The Costs of Owning a Pet Owl Is a Hooting Lot

The Costs of Owning a Pet Owl Is a Hooting Lot

In our last article, we discussed why just because it may be legal for you to own an owl in your area does not mean it is a practical decision to get an owl as a pet. While these mysterious birds look like interesting exotic pets to keep, you have to remember that these are nocturnal birds of prey that can be aggressive and high-maintenance.

Now, here’s another reason why owning a pet owl is impractical: the cost of raising a pet owl is very high. If you feel like you can do the research and have the time and means to provide for your owl, then here’s what you need to know you’ll be spending on.

Owl Food

Owls are one of the few predator birds in the wild. This means that owls feed on other animals, depending on their species. Smaller species like the screech owl feed on insects, while bigger ones like barn owls feed on small mammals like rats, amphibians, reptiles, and other smaller birds. The biggest types of owls (like the Eurasian eagle-owl) can even consume young foxes, rabbits, and ducks. In some parts of the world, some owls may even have special ways of hunting, such as fishing owls that know how to pluck their fish prey from the water. However, when owls are hungry, they’ll eat any animal they can prey on.

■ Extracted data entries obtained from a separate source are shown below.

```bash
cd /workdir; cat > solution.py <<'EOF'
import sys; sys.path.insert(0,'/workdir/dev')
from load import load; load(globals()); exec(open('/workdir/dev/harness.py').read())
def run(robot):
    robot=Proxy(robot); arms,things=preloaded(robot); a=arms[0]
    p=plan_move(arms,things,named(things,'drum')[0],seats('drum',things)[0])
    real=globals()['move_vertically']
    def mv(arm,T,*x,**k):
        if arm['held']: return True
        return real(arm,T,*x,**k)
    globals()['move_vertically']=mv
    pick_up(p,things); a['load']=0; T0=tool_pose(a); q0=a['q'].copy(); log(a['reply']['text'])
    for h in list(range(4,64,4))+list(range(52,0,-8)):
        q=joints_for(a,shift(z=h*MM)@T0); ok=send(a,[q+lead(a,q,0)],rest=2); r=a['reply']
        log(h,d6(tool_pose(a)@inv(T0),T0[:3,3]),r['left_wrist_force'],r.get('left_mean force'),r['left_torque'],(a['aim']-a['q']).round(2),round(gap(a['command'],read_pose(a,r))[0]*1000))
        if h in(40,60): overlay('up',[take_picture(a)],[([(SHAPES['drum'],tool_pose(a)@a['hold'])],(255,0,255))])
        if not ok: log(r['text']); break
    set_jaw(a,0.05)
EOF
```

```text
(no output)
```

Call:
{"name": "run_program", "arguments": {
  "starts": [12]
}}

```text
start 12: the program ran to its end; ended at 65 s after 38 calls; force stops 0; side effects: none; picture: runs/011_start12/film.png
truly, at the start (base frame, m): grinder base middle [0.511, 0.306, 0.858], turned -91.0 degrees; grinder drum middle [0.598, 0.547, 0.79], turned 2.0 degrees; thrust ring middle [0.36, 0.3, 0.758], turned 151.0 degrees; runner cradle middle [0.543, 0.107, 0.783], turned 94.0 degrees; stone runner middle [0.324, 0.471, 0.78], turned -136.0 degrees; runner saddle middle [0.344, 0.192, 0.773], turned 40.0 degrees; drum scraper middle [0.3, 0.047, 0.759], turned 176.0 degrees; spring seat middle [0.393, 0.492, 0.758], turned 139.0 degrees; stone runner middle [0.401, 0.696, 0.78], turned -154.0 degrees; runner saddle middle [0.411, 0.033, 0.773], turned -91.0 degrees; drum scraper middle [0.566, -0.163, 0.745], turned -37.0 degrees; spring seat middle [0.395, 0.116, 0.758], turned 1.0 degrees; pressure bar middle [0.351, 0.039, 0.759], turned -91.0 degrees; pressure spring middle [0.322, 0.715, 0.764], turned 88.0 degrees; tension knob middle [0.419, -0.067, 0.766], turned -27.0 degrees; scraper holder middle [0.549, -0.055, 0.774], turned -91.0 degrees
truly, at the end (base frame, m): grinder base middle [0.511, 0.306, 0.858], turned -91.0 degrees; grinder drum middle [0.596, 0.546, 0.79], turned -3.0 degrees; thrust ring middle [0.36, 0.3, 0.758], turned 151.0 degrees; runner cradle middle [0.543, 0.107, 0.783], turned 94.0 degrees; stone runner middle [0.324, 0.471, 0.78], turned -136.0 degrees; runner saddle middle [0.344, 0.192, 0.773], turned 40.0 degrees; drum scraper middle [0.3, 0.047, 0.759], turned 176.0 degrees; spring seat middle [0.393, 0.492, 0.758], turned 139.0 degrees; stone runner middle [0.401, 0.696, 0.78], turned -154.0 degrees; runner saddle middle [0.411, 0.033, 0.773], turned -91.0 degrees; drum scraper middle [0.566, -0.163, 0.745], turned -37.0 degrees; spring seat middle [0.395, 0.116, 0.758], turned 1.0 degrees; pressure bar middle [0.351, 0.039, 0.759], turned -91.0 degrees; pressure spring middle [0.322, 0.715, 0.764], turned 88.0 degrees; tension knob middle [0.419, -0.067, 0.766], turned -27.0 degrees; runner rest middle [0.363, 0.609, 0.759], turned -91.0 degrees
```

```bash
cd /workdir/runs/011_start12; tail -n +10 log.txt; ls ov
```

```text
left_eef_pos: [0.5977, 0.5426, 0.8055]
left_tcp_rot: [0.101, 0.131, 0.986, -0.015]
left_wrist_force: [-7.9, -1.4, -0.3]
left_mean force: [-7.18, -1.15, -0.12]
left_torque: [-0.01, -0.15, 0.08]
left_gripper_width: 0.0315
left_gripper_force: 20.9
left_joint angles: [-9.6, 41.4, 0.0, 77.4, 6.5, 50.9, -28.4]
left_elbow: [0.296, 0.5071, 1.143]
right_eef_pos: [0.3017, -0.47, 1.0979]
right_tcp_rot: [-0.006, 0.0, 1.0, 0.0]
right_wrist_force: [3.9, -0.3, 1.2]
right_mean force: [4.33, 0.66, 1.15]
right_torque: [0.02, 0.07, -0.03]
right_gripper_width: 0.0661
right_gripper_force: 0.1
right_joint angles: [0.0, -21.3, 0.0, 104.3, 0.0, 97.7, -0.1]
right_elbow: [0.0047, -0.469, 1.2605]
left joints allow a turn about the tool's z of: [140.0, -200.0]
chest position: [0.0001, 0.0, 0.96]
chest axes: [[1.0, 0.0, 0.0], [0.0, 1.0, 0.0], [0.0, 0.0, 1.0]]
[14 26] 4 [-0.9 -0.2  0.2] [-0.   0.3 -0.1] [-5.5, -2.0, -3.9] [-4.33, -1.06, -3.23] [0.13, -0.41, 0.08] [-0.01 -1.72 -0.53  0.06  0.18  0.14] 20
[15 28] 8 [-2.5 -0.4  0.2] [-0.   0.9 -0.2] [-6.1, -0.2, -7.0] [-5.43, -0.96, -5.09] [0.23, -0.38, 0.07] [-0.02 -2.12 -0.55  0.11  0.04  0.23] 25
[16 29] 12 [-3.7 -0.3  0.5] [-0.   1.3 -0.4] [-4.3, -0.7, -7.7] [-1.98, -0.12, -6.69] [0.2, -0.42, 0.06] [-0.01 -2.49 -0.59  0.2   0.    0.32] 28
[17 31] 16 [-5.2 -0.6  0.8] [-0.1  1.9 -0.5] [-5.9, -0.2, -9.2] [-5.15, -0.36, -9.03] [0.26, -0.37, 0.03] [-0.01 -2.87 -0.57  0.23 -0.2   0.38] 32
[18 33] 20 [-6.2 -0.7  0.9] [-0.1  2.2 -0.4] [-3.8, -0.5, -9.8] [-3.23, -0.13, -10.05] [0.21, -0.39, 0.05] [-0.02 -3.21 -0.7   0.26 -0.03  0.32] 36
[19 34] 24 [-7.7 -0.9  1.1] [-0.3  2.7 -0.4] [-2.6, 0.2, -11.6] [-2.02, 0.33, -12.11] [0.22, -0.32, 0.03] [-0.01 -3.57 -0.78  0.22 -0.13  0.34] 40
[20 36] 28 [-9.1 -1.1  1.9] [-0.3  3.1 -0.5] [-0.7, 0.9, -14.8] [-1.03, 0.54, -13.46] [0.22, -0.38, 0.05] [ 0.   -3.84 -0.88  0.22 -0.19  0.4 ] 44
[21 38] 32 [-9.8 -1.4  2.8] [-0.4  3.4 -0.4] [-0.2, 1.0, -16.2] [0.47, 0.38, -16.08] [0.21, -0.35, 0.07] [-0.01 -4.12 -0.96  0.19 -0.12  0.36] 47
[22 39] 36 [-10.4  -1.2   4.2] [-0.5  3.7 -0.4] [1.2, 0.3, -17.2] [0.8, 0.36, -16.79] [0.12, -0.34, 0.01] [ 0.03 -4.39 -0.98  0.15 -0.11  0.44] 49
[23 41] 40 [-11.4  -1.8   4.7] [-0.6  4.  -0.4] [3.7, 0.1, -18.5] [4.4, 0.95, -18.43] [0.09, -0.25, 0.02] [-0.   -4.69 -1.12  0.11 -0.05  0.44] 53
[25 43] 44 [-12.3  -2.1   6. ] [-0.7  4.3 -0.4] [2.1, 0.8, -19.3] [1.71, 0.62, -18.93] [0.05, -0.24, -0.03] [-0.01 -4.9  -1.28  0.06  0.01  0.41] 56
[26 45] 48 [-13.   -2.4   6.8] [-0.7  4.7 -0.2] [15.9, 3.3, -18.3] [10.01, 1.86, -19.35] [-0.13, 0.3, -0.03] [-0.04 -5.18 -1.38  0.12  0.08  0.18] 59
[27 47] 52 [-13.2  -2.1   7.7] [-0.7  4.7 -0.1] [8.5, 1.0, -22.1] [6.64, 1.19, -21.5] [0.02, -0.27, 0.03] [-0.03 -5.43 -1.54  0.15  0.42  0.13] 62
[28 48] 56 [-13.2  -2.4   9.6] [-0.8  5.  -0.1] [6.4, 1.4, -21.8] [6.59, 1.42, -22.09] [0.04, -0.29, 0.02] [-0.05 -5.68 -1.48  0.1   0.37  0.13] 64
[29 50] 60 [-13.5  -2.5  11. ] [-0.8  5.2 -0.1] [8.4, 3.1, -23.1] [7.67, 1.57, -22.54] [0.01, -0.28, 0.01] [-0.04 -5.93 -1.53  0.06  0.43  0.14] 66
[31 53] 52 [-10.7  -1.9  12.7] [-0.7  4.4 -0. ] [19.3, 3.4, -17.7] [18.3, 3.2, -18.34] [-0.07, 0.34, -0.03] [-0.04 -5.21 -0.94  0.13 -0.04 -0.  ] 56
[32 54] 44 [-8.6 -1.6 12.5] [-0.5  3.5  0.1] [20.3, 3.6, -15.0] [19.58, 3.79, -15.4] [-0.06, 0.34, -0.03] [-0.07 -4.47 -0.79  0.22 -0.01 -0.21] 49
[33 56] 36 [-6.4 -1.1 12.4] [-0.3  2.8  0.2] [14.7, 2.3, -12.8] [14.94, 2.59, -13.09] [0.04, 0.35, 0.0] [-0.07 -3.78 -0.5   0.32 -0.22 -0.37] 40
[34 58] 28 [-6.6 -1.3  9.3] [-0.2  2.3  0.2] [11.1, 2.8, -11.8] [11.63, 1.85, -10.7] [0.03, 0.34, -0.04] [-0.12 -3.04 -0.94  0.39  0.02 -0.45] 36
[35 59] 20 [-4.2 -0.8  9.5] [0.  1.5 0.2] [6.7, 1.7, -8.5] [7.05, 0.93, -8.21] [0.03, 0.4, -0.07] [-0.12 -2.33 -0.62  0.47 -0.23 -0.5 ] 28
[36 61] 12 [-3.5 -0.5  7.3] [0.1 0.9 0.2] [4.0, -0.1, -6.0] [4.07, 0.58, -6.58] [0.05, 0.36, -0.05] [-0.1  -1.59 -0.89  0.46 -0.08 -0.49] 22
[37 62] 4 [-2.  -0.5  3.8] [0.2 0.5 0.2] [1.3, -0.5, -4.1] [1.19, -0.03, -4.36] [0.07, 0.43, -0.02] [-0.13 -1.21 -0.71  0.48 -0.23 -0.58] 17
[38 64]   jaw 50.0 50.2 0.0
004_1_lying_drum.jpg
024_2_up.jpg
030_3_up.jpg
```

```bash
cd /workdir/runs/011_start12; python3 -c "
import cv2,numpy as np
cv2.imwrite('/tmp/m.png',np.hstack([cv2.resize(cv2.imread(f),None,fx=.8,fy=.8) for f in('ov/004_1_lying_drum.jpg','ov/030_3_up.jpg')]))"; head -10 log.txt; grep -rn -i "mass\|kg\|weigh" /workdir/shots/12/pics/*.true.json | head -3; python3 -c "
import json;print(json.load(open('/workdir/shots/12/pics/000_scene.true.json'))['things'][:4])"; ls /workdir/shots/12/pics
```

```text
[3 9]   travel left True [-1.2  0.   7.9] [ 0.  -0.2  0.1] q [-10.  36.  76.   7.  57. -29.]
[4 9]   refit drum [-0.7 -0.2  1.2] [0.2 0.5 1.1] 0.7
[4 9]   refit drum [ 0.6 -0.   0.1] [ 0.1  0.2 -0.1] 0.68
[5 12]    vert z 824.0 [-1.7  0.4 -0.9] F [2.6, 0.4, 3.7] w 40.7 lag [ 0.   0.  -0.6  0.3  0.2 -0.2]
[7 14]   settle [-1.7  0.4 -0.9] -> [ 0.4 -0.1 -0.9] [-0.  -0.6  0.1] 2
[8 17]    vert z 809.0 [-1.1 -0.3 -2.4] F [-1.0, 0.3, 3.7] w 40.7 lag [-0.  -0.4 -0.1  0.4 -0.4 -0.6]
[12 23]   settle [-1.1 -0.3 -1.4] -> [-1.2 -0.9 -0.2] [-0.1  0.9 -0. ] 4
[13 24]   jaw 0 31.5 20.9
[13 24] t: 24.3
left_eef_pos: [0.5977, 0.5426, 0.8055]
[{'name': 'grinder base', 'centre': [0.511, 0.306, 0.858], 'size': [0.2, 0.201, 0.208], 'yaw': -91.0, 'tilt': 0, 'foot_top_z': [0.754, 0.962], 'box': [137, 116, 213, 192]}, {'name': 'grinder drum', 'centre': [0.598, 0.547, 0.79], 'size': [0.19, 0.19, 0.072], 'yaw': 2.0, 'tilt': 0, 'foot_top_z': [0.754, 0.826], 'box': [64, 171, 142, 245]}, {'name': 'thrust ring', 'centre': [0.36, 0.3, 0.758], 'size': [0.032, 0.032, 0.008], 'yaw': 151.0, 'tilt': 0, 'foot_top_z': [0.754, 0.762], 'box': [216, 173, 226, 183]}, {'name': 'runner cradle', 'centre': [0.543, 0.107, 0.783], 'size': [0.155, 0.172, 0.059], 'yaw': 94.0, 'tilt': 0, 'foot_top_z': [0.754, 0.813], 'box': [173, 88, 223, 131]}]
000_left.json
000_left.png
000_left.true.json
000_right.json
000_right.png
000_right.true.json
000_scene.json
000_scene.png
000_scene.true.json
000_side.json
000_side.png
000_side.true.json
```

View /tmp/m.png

So, when owning a pet owl, you can’t just go to your local pet store and buy the same birdseed for parrots and other omnivorous birds. For live feed, you can buy mice, hamsters, and other rodents in pet stores for around $5 to $20 depending on the size and breed. Considering that owls eat up to 4 ounces of food in a day and an average mouse weighs an ounce, you’ll have to spend around $20 to $80 on their food in one day.

If this isn’t practical for you, you might want to consider buying frozen feeder rodents instead. These are rodents that have already been raised, slaughtered, cleaned, and frozen to serve as food for carnivorous pets. All you have to do is keep them in a freezer, thaw a rat, and feed it to your owl. Unlike buying live rodents, frozen rats come in bulk.

The price of a rat depends on its size. In this one online store, I found, a hundred pinky rats cost $75, while two XXXL rats cost $9 a bag. You just have to find which size is more practical to feed to your owl on a daily basis.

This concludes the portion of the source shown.